The steelmen needed the miners needed the railwaymen. The steelmen needed the miners to supply coal to keep Ravenscraig operating. If the furnaces shut down, even temporarily, British Steel would have the excuse they wanted to close the whole plant. If
Ravenscraig closed then heavy industry in the west of Scotland would effectively be dead. The miners needed the railwaymen to carry the coal to Ravenscraig.
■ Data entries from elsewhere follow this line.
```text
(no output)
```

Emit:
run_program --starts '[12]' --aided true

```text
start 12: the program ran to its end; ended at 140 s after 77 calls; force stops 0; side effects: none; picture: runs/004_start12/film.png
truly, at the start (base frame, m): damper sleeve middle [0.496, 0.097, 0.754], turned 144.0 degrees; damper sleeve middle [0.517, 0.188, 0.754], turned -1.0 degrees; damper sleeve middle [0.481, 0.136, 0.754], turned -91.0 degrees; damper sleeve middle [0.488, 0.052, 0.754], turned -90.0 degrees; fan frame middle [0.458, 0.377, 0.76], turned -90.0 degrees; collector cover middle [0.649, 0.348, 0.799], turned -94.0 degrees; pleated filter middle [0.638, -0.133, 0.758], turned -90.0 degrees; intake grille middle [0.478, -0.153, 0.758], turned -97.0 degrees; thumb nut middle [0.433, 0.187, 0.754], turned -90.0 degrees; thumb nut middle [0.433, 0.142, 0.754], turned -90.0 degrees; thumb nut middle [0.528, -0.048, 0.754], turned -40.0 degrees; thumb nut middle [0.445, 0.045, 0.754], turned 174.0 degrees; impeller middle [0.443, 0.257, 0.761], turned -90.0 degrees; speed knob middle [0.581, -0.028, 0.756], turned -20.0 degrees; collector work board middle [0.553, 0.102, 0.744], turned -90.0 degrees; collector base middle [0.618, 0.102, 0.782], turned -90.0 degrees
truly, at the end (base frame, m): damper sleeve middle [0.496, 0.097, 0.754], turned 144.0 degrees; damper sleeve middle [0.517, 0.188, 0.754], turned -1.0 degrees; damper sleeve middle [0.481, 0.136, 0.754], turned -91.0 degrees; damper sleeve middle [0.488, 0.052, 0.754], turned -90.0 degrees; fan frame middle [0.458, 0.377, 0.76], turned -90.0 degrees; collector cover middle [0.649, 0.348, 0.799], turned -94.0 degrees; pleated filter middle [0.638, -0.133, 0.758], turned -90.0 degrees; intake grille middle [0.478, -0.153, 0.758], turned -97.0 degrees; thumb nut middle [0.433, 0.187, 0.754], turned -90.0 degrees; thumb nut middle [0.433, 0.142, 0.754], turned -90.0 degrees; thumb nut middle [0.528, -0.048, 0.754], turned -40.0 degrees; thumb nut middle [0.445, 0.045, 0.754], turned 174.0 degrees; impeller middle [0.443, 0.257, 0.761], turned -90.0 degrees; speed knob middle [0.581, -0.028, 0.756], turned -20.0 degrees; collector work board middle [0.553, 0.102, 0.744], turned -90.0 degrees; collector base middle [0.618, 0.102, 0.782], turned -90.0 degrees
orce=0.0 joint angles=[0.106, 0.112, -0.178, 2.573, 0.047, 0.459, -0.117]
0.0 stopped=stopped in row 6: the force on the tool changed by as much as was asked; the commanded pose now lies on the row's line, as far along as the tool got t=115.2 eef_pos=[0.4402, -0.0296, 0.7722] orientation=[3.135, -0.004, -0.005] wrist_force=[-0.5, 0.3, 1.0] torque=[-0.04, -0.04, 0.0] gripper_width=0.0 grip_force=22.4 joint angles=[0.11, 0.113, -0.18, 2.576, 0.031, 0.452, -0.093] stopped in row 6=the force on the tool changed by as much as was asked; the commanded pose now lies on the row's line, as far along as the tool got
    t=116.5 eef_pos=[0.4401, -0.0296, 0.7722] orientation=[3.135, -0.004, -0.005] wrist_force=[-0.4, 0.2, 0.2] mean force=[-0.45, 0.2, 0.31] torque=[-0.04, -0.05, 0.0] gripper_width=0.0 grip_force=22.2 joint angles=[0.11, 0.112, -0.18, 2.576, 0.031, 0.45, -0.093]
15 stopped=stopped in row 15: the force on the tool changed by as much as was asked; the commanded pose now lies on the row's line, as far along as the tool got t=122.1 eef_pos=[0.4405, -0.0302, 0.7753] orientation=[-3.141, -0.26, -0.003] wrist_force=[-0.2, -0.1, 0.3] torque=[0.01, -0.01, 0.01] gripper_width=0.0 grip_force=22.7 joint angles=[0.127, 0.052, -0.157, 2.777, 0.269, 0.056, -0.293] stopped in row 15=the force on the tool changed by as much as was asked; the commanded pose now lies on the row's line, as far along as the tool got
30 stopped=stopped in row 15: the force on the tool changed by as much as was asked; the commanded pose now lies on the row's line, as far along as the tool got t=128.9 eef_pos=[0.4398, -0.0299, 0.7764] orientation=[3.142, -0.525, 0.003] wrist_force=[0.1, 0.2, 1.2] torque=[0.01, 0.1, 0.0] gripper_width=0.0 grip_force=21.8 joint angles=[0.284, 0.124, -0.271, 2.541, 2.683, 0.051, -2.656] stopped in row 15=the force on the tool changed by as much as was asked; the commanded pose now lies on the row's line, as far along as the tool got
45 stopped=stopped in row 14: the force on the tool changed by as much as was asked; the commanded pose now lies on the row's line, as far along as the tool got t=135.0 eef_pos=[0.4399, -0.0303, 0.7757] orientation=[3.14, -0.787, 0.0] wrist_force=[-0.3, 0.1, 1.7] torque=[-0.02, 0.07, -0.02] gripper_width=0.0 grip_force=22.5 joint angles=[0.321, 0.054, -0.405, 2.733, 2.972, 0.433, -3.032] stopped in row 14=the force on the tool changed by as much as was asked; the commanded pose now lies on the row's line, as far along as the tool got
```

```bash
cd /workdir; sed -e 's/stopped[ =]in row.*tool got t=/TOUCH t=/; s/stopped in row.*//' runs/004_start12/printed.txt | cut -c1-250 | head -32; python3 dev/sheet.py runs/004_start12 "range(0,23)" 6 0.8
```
The railwaymen needed the steelmen to keep Ravenscraig working or their jobs would go too. And the miners needed the steelmen because Ravenscraig was the sole customer for at least one of the few remaining Scottish pits.

Arthur Scargill wanted to bring Ravenscraig to a halt in order to win the strike, but the steelmen refused to be sacrificed on the altar of Arthur Scargill. So a deal was reached, brokered by the STUC, between the Scottish miners’ leader Mick McGahey, the steelmen and the railwaymen. Two trainloads of coal a day from the coal depot at Hunterston to Ravenscraig – theoretically enough to keep the ovens ticking over and the fabric of the plant intact, but in practice enough to go on making steel. Okay. But British Steel weren’t satisfied with the production rate, nor did they feel beholden to Scargill, McGahey or anybody else. They started adding trucks to the trains. Soon the trains had doubled in length and required two engines to pull them. The miners were furious and the railwaymen couldn’t pretend they hadn’t noticed. The deal was renegotiated: one train a day. Not enough, said British Steel. They switched to road haulage. They put the word out to haulage firms and non-union lorry drivers: £50 a trip for taking coal into Ravenscraig. Suddenly there were convoys of lorries laden with coal racing through Ayrshire and Lanarkshire from the coal depots to Motherwell. And there were mass pickets at the steel plant’s gates, trying to stop them getting in.